どうもこんにちは。山陰のタウン情報誌「ラズダ」編集部べーやんです。

中国地方でもっとも注目を集める伝統芸能といえば「神楽(かぐら)」!公演には年配の方はもちろん、若者も多数来場。チケット完売は珍しくなく、列をなしてグッズを購入する人の姿も。

「最近の神楽ってどんな感じなの?」と気になったので、今回は神楽公演へ足を運んでみました!

やって来たのは、出雲市佐田町で開催された神楽フェス『スサノオの里 スーパー神楽2025』。

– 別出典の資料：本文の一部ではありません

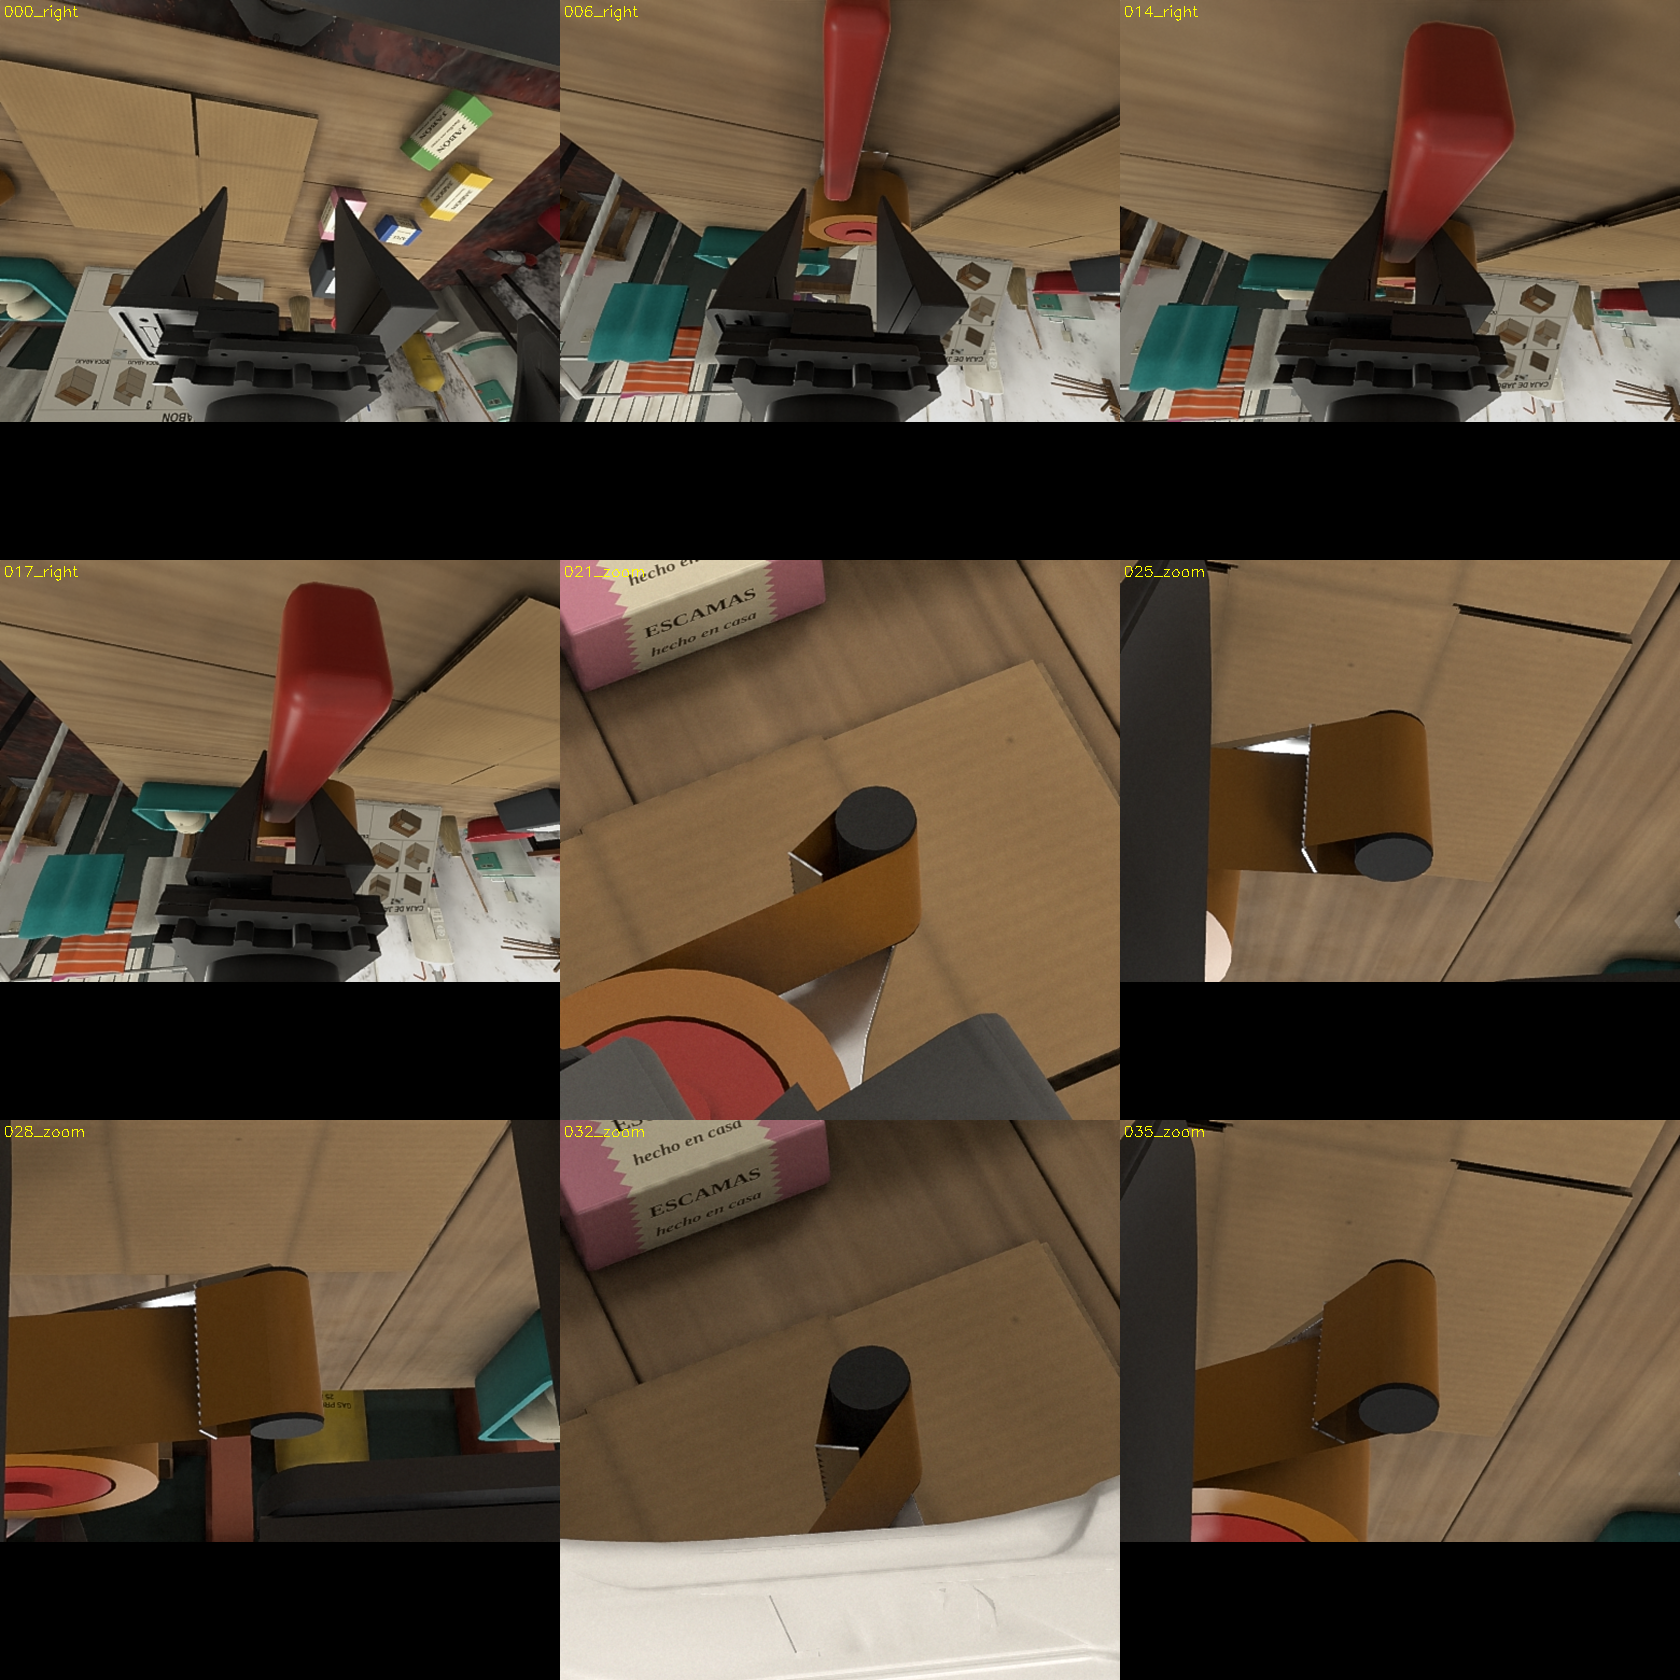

地元の佐田町、石見地方、広島県から全7団体が集結。一度に様々な神楽団の舞台を堪能できる贅沢なイベントです。

益田市の神楽団「高津神楽社中」に密着!

いい機会なので、益田市から出演する石見神楽団「高津神楽社中(たかつかぐらしゃちゅう)」さんに密着させてもらうことに。

出番前の楽屋を覗いてみると・・・。

おお!団員さんがほぼ勢ぞろい!

早朝から長距離移動されたこともあり、着替え前にひと休み中、といったところでしょうか。

部屋には各自の荷物のほか、舞台で使用する小道具がたくさん運び込まれていました。

こちらの方が、「高津神楽社中」二代目団長の藤原博美さん。

初代団長である父・藤原澄男さんが神楽団を創設したのは昭和48年。現在は二代目として団員28名を率いて、全国各地を飛び回っています。

「練習は毎週火・金曜の夜。みんな本業で忙しい中、熱意を持って集まってくれます」。

実に10演目以上のレパートリーを持ち、公演場所やイベント内容によって、「お客さんが何を求めているか」を考えて演目を決めるのだとか。

数ある演目のうち、「高津神楽社中」の代表作は「石見野(いわみの)」。

柿本人麿を題材にした演目で、ストーリーを通じて益田市の歴史や土地の魅力にふれられる作品です。実は九州を題材とした物語が多い「石見神楽」。ご当地を題材にした演目を作れば、神楽を通して益田市のPRにつながると考えたそう。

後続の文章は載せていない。